Book Review: The Blood Gospel by: James Rollins and Rebecca Cantrell

Rating: 3/5

Publisher: William Morrow

Publish Date: January 8, 2013

Origins: From Publisher for Review

Format: Hardcover

Order From:  Amazon / Barnes & Noble

Synopsis: An earthquake in Masada, Israel, kills hundreds and reveals a tomb buried in the heart of the mountain. A trio of investigators—Sergeant Jordan Stone, a military forensic expert; Father Rhun Korza, a Vatican priest; and Dr. Erin Granger, a brilliant but disillusioned archaeologist—are sent to explore the macabre discovery, a subterranean temple holding the crucified body of a mummified girl.

But a brutal attack at the site sets the three on the run, thrusting them into a race to recover what was once preserved in the tomb’s sarcophagus: a book rumored to have been written by Christ’s own hand, a tome that is said to hold the secrets to His divinity. But the enemy who hounds them is like not other, a force of ancient evil directed by a leader of impossible ambitions and incalculable cunning.

From crumbling tombs to splendorous churches, Erin and her two companions must confront a past that traces back thousands of years, to a time when ungodly beasts hunted the dark spaces of the world, to a moment in history when Christ made a miraculous offer, a pact of salvation for those who were damned for eternity.

Here is a novel that is explosive in its revelation of a secret history. Why do Catholic priests wear pectoral crosses? Why are they sworn to celibacy? Why do the monks hide their countenances under hoods? And why does Catholicism insist that the consecration of wine during Mass results in its transformation to Christ’s own blood? The answers to all go back to a secret sect within the Vatican, one whispered as rumor but whose very existence was painted for all to see by Rembrandt himself, a shadowy order known simply as the Sanguines.

In the end, be warned: some books should never be found, never opened—until now.

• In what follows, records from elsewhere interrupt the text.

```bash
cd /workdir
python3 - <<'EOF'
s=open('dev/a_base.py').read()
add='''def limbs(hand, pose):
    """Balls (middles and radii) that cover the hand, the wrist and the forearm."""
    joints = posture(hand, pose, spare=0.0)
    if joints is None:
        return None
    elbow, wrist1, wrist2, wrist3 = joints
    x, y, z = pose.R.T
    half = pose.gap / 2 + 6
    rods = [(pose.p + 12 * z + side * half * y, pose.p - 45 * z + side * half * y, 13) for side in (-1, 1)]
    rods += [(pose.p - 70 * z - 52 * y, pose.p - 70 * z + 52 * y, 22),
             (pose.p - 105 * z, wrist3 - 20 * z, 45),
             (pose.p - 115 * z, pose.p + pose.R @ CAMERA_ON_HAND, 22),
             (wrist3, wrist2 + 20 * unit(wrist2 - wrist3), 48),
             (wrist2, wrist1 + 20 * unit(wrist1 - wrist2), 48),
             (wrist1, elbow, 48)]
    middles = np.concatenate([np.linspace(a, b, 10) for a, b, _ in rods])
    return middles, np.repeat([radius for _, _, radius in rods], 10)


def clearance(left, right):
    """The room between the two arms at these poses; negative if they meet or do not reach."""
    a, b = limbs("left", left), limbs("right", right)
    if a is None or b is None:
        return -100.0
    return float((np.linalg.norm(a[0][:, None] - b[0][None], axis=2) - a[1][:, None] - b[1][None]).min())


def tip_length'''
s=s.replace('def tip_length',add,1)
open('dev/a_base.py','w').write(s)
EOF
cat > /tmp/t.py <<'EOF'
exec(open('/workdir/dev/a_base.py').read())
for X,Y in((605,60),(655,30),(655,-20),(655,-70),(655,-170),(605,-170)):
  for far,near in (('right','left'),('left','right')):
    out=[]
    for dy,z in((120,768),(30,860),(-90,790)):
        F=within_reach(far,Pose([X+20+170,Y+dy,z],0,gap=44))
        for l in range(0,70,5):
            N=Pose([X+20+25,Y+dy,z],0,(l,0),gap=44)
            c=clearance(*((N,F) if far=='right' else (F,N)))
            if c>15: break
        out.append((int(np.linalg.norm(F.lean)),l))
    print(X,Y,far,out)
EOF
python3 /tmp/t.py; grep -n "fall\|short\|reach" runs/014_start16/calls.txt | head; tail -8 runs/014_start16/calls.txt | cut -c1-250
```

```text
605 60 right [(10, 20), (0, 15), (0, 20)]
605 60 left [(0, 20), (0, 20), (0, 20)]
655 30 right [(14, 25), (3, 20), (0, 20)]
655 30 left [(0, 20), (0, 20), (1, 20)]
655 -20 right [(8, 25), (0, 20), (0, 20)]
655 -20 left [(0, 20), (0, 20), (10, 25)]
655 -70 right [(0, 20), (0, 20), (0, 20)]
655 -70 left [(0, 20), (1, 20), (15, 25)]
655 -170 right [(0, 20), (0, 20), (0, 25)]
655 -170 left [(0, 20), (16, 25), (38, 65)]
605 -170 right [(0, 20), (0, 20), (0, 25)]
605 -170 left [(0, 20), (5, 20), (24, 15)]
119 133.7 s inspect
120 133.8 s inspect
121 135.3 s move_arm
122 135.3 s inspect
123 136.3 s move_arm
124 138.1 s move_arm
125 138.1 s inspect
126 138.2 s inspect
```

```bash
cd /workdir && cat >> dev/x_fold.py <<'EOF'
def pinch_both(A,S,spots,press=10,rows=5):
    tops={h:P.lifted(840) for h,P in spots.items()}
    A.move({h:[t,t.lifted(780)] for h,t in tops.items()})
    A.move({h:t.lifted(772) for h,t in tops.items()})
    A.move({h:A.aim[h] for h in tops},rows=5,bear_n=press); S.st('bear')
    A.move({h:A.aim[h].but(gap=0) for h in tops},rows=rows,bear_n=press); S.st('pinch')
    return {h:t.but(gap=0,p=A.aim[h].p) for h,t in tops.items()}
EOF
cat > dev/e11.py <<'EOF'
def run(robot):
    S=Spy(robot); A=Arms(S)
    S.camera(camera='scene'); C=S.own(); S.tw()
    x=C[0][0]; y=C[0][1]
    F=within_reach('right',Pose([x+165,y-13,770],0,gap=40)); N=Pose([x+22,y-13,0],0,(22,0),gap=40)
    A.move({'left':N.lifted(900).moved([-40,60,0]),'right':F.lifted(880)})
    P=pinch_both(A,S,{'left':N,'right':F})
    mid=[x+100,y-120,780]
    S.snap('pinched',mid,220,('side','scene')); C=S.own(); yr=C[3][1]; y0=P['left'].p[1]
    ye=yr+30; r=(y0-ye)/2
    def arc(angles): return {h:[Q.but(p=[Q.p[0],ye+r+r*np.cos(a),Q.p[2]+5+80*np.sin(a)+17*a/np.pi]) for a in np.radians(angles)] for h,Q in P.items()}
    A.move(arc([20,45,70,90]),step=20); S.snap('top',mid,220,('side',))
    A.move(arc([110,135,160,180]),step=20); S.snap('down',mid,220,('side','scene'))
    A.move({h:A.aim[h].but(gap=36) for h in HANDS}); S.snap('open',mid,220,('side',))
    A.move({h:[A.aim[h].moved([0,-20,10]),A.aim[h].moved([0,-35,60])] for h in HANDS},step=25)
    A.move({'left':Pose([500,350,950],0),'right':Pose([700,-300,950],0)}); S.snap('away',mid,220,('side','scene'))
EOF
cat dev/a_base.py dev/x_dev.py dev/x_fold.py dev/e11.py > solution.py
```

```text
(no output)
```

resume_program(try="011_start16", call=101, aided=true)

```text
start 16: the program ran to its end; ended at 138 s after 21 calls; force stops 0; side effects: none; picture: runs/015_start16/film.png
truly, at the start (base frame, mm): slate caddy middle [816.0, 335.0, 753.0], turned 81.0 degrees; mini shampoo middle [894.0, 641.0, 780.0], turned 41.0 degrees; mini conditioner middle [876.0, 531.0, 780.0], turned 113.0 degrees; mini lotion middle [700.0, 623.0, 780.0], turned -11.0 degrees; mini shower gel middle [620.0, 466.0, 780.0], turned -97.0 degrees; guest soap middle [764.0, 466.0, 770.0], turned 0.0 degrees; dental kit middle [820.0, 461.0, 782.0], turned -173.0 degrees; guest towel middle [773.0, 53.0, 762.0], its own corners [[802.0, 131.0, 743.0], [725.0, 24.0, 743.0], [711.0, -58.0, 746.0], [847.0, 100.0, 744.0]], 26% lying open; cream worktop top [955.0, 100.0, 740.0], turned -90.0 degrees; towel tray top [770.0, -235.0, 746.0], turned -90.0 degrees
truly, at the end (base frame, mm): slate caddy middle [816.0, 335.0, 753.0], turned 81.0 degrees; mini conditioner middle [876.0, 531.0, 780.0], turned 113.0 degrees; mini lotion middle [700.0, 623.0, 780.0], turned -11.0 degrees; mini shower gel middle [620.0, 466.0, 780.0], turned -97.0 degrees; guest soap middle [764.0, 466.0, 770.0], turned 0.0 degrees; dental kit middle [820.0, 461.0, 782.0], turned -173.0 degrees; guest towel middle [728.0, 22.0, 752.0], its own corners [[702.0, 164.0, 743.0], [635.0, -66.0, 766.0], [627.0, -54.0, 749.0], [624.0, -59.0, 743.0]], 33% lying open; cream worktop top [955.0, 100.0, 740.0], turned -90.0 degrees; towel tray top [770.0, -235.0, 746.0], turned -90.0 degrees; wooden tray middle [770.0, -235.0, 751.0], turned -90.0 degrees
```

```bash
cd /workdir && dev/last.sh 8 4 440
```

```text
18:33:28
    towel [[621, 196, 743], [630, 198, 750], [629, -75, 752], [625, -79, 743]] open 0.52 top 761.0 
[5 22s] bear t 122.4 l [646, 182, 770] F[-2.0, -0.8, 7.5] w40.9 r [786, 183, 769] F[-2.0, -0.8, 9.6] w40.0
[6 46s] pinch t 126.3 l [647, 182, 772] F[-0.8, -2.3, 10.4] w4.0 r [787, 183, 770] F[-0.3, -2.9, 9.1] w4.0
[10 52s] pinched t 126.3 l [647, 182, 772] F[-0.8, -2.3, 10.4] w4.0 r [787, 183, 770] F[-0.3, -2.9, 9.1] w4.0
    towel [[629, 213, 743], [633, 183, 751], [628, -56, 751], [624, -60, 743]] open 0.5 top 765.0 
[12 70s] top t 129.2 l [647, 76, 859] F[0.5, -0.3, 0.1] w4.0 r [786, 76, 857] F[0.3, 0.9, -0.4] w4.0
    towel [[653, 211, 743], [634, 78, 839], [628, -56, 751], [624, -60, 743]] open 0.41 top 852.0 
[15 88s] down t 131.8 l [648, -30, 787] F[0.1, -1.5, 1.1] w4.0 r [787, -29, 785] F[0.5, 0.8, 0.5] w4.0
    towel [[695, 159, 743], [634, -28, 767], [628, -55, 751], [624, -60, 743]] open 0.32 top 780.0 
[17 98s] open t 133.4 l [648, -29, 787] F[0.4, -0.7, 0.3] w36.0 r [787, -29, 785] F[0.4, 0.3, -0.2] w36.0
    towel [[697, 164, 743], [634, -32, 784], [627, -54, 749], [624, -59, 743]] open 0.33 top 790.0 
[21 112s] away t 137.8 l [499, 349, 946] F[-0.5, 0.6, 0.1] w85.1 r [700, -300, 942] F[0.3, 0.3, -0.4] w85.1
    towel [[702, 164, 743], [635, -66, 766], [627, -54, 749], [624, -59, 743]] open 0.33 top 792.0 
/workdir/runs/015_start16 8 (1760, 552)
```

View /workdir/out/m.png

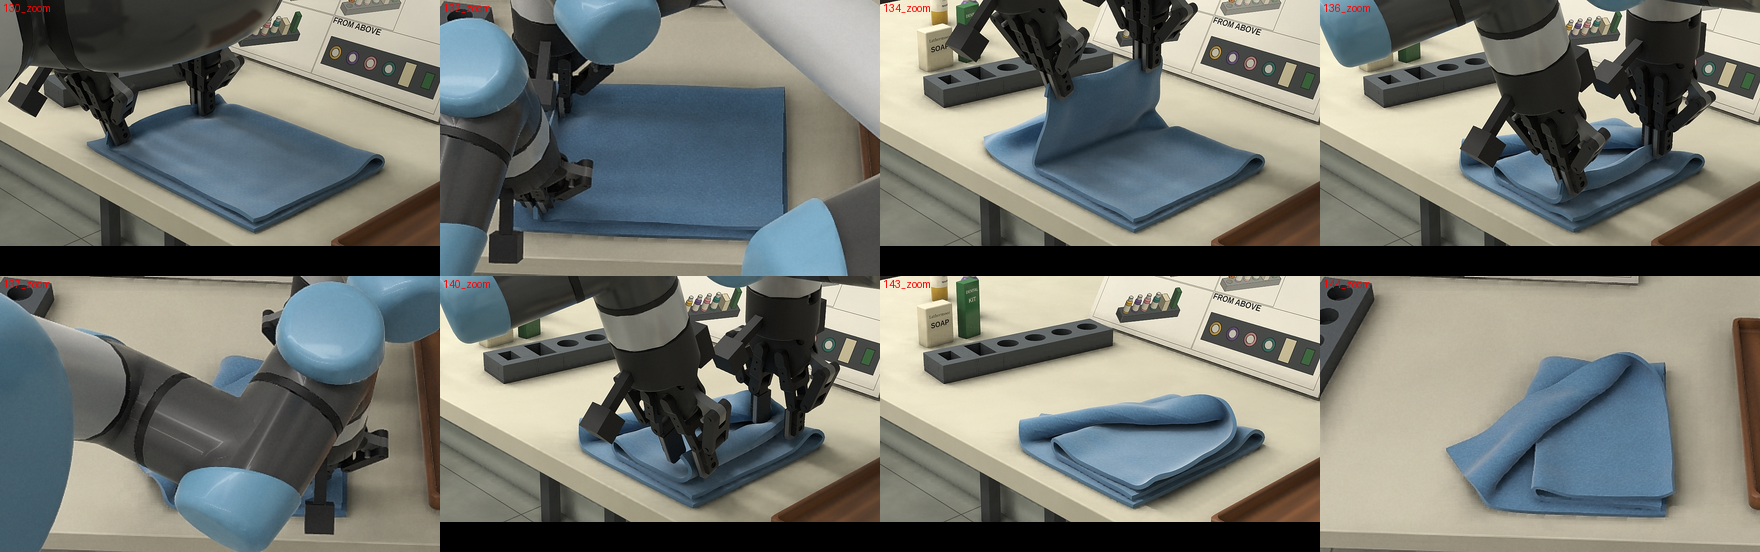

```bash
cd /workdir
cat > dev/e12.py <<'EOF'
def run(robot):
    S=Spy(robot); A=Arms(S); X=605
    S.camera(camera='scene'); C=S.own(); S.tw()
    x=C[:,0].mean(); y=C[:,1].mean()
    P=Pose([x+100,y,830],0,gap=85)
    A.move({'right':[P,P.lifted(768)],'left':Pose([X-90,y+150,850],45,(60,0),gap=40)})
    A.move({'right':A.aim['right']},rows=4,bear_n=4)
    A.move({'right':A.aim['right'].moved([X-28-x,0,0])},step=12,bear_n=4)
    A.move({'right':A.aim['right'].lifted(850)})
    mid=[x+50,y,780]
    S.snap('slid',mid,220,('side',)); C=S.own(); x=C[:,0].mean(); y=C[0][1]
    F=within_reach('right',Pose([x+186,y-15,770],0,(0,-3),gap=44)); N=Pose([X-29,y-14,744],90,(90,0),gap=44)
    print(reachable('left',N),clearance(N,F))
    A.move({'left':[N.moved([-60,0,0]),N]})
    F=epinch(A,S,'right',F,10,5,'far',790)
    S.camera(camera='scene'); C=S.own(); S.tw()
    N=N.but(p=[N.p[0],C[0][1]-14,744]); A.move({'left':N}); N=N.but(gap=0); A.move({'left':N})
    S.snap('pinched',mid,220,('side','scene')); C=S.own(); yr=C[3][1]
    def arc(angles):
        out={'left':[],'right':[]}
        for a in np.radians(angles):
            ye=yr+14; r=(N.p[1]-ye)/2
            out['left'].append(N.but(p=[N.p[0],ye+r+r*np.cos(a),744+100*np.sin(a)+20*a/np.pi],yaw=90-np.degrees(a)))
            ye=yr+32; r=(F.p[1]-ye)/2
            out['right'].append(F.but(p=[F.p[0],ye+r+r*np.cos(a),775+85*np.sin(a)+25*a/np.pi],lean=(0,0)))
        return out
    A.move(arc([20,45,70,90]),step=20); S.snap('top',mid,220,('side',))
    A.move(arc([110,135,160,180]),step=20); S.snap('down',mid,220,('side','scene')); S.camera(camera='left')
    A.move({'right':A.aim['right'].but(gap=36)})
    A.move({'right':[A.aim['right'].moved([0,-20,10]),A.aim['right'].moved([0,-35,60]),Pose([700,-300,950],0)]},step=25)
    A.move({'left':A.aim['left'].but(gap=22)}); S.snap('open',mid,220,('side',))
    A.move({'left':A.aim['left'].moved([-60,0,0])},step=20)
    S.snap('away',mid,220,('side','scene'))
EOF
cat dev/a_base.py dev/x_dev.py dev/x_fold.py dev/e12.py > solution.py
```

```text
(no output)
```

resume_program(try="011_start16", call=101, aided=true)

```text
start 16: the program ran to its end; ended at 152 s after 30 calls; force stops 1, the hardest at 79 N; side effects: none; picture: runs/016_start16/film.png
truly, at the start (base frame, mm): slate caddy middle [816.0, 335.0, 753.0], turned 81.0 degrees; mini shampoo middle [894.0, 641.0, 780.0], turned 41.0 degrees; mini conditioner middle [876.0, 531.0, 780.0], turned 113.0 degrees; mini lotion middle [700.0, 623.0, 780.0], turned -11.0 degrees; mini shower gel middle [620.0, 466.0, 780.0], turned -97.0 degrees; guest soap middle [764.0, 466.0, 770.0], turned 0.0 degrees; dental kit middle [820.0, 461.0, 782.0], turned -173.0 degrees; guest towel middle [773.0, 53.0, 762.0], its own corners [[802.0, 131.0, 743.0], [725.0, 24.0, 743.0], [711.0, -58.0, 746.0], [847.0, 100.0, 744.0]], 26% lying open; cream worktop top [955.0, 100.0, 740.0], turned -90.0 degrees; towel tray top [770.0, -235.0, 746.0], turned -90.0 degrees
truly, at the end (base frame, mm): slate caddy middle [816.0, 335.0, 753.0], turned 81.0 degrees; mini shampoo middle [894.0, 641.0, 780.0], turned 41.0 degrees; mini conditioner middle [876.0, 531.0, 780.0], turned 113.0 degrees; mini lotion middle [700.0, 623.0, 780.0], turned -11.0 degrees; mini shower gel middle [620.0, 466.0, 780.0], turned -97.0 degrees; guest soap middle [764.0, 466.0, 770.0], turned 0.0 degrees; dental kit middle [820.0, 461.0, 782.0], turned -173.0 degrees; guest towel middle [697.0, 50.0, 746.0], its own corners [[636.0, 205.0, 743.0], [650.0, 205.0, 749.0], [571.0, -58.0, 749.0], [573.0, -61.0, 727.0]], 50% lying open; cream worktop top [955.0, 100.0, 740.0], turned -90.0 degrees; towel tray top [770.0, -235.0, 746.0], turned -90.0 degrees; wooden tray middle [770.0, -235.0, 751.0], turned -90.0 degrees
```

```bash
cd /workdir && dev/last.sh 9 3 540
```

Review: The authors of ‘The Blood Gospel’ ask you to suspend disbelief, as you would for any other form of entertainment, while reading this fantastical tale. Three people, a priest, an archeologist, and a solider get caught in a race against time and unknown enemies to find a book – none other than The Blood Gospel, purported to be written in Christ’s own hand. Now here comes the truly fantastic part – vampires. There are two factions of vampire; the Sanguine and the Strigoi. The Sanguines are a part of the Catholic Church; priests who are vampires yet do not drink human blood. The Strigoi, according to the Sanguines, are no more than animals. Killing indiscriminately and very disorganized. Yet someone is fighting the Sanguines’ every move to find the book, someone who knows the very inner workings of their order…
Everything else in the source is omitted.